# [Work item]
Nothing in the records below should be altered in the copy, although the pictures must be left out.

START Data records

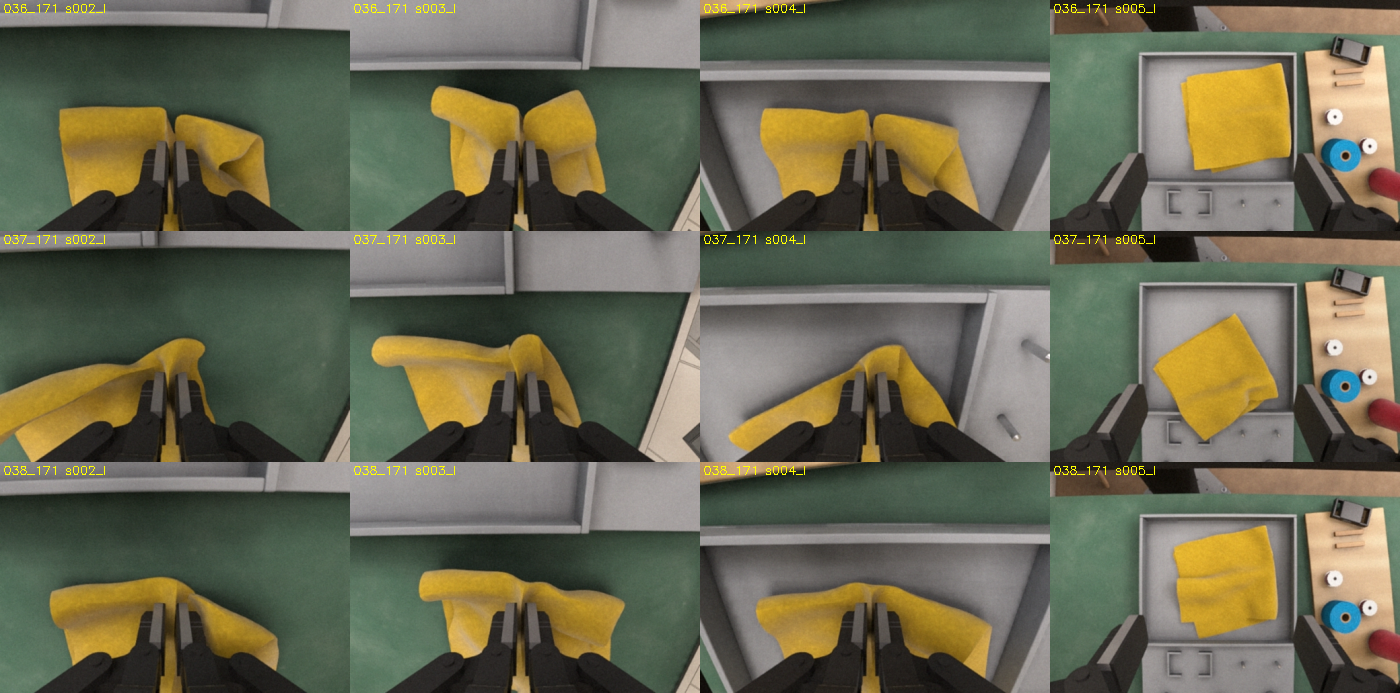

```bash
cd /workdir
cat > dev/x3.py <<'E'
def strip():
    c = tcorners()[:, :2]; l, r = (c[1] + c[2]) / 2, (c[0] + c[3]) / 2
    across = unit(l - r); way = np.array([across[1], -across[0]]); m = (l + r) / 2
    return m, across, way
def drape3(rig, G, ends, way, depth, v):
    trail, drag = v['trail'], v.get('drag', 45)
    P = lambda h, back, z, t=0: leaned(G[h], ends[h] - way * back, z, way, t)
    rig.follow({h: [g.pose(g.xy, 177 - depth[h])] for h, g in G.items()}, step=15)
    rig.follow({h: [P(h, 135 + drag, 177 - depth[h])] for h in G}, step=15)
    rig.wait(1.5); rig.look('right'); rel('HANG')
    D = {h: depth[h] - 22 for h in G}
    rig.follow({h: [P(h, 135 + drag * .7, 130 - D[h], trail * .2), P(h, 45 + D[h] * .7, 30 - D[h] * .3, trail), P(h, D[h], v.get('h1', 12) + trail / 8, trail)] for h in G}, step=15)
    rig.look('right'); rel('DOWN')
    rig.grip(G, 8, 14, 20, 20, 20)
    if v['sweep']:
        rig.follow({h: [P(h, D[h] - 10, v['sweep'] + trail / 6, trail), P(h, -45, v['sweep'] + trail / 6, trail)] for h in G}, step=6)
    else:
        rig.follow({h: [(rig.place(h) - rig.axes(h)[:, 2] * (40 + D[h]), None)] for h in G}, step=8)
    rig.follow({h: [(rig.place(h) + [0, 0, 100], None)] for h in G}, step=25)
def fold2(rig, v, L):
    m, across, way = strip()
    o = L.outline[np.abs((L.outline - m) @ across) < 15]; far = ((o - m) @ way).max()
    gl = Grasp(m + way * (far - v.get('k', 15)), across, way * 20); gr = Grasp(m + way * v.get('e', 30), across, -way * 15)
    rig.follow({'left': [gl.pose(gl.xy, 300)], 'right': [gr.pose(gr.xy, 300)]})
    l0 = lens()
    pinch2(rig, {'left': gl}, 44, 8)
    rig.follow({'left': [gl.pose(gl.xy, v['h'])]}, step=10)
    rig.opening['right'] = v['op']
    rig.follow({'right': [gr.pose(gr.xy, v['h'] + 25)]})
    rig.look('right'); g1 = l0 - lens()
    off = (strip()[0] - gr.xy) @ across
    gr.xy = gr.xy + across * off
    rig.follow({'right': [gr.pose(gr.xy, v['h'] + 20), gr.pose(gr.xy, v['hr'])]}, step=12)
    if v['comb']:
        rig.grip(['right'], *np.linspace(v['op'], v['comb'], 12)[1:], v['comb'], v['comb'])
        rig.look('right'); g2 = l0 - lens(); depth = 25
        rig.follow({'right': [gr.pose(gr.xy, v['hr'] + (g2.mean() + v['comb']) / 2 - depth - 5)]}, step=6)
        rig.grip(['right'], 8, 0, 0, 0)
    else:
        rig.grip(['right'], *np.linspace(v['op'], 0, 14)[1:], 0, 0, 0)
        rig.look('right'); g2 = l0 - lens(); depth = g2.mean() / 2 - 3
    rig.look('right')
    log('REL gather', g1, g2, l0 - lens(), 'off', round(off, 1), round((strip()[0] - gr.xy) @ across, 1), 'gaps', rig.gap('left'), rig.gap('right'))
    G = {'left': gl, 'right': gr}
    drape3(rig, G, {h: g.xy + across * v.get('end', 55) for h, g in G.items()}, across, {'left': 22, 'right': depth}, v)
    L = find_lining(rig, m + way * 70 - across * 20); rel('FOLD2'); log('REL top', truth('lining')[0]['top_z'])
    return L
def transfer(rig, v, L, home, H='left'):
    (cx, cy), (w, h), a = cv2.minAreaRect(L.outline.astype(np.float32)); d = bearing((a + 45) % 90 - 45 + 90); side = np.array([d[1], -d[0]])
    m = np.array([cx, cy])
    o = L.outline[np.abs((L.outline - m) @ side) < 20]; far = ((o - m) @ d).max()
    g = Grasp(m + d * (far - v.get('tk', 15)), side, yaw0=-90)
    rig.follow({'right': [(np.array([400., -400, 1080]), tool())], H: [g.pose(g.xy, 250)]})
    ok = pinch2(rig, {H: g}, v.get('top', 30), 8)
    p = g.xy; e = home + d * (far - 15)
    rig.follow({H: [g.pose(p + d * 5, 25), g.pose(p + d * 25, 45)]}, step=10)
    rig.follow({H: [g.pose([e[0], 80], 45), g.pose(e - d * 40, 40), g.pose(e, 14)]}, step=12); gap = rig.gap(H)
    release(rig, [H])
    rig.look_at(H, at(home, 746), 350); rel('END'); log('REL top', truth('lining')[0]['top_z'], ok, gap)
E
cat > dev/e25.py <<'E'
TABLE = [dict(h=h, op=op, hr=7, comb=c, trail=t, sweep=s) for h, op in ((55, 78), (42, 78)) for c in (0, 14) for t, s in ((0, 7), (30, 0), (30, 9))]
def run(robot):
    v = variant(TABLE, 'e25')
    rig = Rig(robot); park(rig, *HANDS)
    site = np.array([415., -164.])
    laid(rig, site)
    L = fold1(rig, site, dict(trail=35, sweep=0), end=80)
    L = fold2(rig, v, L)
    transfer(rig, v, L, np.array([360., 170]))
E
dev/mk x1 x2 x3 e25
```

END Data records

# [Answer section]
```bash
cd /workdir
cat > dev/x3.py <<'E'
def strip():
    c = tcorners()[:, :2]; l, r = (c[1] + c[2]) / 2, (c[0] + c[3]) / 2
    across = unit(l - r); way = np.array([across[1], -across[0]]); m = (l + r) / 2
    return m, across, way
def drape3(rig, G, ends, way, depth, v):
    trail, drag = v['trail'], v.get('drag', 45)
    P = lambda h, back, z, t=0: leaned(G[h], ends[h] - way * back, z, way, t)
    rig.follow({h: [g.pose(g.xy, 177 - depth[h])] for h, g in G.items()}, step=15)
    rig.follow({h: [P(h, 135 + drag, 177 - depth[h])] for h in G}, step=15)
    rig.wait(1.5); rig.look('right'); rel('HANG')
    D = {h: depth[h] - 22 for h in G}
    rig.follow({h: [P(h, 135 + drag * .7, 130 - D[h], trail * .2), P(h, 45 + D[h] * .7, 30 - D[h] * .3, trail), P(h, D[h], v.get('h1', 12) + trail / 8, trail)] for h in G}, step=15)
    rig.look('right'); rel('DOWN')
    rig.grip(G, 8, 14, 20, 20, 20)
    if v['sweep']:
        rig.follow({h: [P(h, D[h] - 10, v['sweep'] + trail / 6, trail), P(h, -45, v['sweep'] + trail / 6, trail)] for h in G}, step=6)
    else:
        rig.follow({h: [(rig.place(h) - rig.axes(h)[:, 2] * (40 + D[h]), None)] for h in G}, step=8)
    rig.follow({h: [(rig.place(h) + [0, 0, 100], None)] for h in G}, step=25)
def fold2(rig, v, L):
    m, across, way = strip()
    o = L.outline[np.abs((L.outline - m) @ across) < 15]; far = ((o - m) @ way).max()
    gl = Grasp(m + way * (far - v.get('k', 15)), across, way * 20); gr = Grasp(m + way * v.get('e', 30), across, -way * 15)
    rig.follow({'left': [gl.pose(gl.xy, 300)], 'right': [gr.pose(gr.xy, 300)]})
    l0 = lens()
    pinch2(rig, {'left': gl}, 44, 8)
    rig.follow({'left': [gl.pose(gl.xy, v['h'])]}, step=10)
    rig.opening['right'] = v['op']
    rig.follow({'right': [gr.pose(gr.xy, v['h'] + 25)]})
    rig.look('right'); g1 = l0 - lens()
    off = (strip()[0] - gr.xy) @ across
    gr.xy = gr.xy + across * off
    rig.follow({'right': [gr.pose(gr.xy, v['h'] + 20), gr.pose(gr.xy, v['hr'])]}, step=12)
    if v['comb']:
        rig.grip(['right'], *np.linspace(v['op'], v['comb'], 12)[1:], v['comb'], v['comb'])
        rig.look('right'); g2 = l0 - lens(); depth = 25
        rig.follow({'right': [gr.pose(gr.xy, v['hr'] + (g2.mean() + v['comb']) / 2 - depth - 5)]}, step=6)
        rig.grip(['right'], 8, 0, 0, 0)
    else:
        rig.grip(['right'], *np.linspace(v['op'], 0, 14)[1:], 0, 0, 0)
        rig.look('right'); g2 = l0 - lens(); depth = g2.mean() / 2 - 3
    rig.look('right')
    log('REL gather', g1, g2, l0 - lens(), 'off', round(off, 1), round((strip()[0] - gr.xy) @ across, 1), 'gaps', rig.gap('left'), rig.gap('right'))
    G = {'left': gl, 'right': gr}
    drape3(rig, G, {h: g.xy + across * v.get('end', 55) for h, g in G.items()}, across, {'left': 22, 'right': depth}, v)
    L = find_lining(rig, m + way * 70 - across * 20); rel('FOLD2'); log('REL top', truth('lining')[0]['top_z'])
    return L
def transfer(rig, v, L, home, H='left'):
    (cx, cy), (w, h), a = cv2.minAreaRect(L.outline.astype(np.float32)); d = bearing((a + 45) % 90 - 45 + 90); side = np.array([d[1], -d[0]])
    m = np.array([cx, cy])
    o = L.outline[np.abs((L.outline - m) @ side) < 20]; far = ((o - m) @ d).max()
    g = Grasp(m + d * (far - v.get('tk', 15)), side, yaw0=-90)
    rig.follow({'right': [(np.array([400., -400, 1080]), tool())], H: [g.pose(g.xy, 250)]})
    ok = pinch2(rig, {H: g}, v.get('top', 30), 8)
    p = g.xy; e = home + d * (far - 15)
    rig.follow({H: [g.pose(p + d * 5, 25), g.pose(p + d * 25, 45)]}, step=10)
    rig.follow({H: [g.pose([e[0], 80], 45), g.pose(e - d * 40, 40), g.pose(e, 14)]}, step=12); gap = rig.gap(H)
    release(rig, [H])
    rig.look_at(H, at(home, 746), 350); rel('END'); log('REL top', truth('lining')[0]['top_z'], ok, gap)
E
cat > dev/e25.py <<'E'
TABLE = [dict(h=h, op=op, hr=7, comb=c, trail=t, sweep=s) for h, op in ((55, 78), (42, 78)) for c in (0, 14) for t, s in ((0, 7), (30, 0), (30, 9))]
def run(robot):
    v = variant(TABLE, 'e25')
    rig = Rig(robot); park(rig, *HANDS)
    site = np.array([415., -164.])
    laid(rig, site)
    L = fold1(rig, site, dict(trail=35, sweep=0), end=80)
    L = fold2(rig, v, L)
    transfer(rig, v, L, np.array([360., 170]))
E
dev/mk x1 x2 x3 e25
```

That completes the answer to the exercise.